Genome-Wide Screen Reveals New Tricks Of Old Genes
Process shows how mounds of data can be effectively managed
Johns Hopkins scientists have successfully used new techniques to search the yeast genome for genes that help keep copied chromosomes together, protecting the integrity of the organism's genetic material during cell division.
By combining two genome-wide screens, the researchers were able to narrow down the dozens of genes identified by the first screen to just 17 that made both cut-offs -- a number small enough to be cost- and time-efficient to consider in some detail. Their report appears in the April issue of Molecular Biology of the Cell.
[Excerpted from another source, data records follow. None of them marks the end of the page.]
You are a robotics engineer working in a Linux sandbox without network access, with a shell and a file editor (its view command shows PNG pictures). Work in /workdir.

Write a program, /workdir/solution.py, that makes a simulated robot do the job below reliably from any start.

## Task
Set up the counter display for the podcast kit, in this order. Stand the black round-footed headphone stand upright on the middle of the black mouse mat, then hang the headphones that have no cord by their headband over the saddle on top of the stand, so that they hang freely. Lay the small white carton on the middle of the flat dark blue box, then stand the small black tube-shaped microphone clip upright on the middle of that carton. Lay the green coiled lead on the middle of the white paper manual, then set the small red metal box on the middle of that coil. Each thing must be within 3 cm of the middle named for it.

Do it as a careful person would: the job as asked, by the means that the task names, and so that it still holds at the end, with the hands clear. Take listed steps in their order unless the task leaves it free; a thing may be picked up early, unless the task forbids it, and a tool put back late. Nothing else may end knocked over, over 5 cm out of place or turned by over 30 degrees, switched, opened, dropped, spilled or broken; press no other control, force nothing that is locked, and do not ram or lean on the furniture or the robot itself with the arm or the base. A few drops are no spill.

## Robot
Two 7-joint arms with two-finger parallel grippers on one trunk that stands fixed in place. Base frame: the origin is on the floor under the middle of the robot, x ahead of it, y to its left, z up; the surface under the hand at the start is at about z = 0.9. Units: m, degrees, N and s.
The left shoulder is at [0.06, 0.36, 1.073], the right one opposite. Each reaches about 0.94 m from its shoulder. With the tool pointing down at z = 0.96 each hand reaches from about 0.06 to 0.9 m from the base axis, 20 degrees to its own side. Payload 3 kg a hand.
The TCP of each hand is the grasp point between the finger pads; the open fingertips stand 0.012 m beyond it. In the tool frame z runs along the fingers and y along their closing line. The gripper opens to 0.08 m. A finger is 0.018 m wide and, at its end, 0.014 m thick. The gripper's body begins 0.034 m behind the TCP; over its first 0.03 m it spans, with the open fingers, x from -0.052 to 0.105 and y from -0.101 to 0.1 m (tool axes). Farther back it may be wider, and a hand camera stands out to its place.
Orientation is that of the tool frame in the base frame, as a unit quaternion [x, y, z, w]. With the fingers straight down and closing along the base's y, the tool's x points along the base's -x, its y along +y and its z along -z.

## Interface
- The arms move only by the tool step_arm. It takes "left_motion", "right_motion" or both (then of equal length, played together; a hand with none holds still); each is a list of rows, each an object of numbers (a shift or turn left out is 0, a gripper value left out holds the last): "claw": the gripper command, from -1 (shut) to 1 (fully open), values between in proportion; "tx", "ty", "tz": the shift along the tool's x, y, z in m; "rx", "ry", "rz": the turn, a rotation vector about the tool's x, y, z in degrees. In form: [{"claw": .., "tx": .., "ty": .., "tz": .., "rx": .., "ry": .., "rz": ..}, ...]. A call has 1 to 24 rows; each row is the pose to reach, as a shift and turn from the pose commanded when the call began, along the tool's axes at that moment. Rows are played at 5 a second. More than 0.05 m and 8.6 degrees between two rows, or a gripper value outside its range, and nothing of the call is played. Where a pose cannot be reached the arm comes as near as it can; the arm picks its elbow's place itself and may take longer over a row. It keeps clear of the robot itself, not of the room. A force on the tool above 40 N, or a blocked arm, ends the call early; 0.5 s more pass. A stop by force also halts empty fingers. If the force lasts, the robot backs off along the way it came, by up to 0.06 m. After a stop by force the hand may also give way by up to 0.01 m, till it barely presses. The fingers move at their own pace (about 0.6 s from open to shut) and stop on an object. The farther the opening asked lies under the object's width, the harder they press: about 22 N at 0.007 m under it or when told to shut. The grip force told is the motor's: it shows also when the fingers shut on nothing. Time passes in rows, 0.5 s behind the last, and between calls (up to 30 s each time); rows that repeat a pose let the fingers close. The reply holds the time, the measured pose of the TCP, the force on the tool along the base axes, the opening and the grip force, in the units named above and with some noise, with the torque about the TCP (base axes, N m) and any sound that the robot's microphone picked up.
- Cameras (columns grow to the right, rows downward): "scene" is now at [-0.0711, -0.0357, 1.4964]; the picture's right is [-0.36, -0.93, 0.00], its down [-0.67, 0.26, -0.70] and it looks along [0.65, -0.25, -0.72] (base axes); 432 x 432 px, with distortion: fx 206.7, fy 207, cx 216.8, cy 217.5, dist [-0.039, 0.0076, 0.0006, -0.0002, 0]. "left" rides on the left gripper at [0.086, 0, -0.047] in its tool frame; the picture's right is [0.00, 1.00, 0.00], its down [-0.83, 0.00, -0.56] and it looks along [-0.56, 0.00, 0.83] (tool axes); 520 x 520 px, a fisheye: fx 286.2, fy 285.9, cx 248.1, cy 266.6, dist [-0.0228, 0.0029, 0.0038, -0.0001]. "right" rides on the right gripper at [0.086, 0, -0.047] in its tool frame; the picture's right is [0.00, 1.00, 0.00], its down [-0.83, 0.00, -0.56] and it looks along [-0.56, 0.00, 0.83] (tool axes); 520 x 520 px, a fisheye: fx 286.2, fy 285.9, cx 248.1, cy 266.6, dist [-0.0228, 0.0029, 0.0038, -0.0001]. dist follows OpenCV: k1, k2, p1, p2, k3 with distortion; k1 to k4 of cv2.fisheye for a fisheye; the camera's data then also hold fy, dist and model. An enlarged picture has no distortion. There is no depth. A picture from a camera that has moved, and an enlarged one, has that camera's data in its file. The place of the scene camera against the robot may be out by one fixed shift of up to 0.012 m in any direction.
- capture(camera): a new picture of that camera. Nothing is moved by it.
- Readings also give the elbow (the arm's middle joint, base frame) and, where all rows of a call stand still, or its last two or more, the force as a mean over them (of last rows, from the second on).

"Data created from new genome-scanning techniques can be overwhelming. Reading all there is to know about 50 genes to figure out what new knowledge may be lurking in the haystack is very difficult," says Forrest Spencer, Ph.D., associate professor in Hopkins' McKusick-Nathans Institute of Genetic Medicine. "But by overlapping information from two screens, we were able to figure out what Mother Nature was trying to tell us that wasn't too complicated for us to understand."
While the researchers had hoped their screens would reveal new genes and their functions, they instead identified genes previously linked to two other aspects of shepherding genetic material during cell division. Fifteen of the highlighted genes were already known to help ensure the accuracy of copied DNA and two help move chromosomes to opposite ends of the dividing cell.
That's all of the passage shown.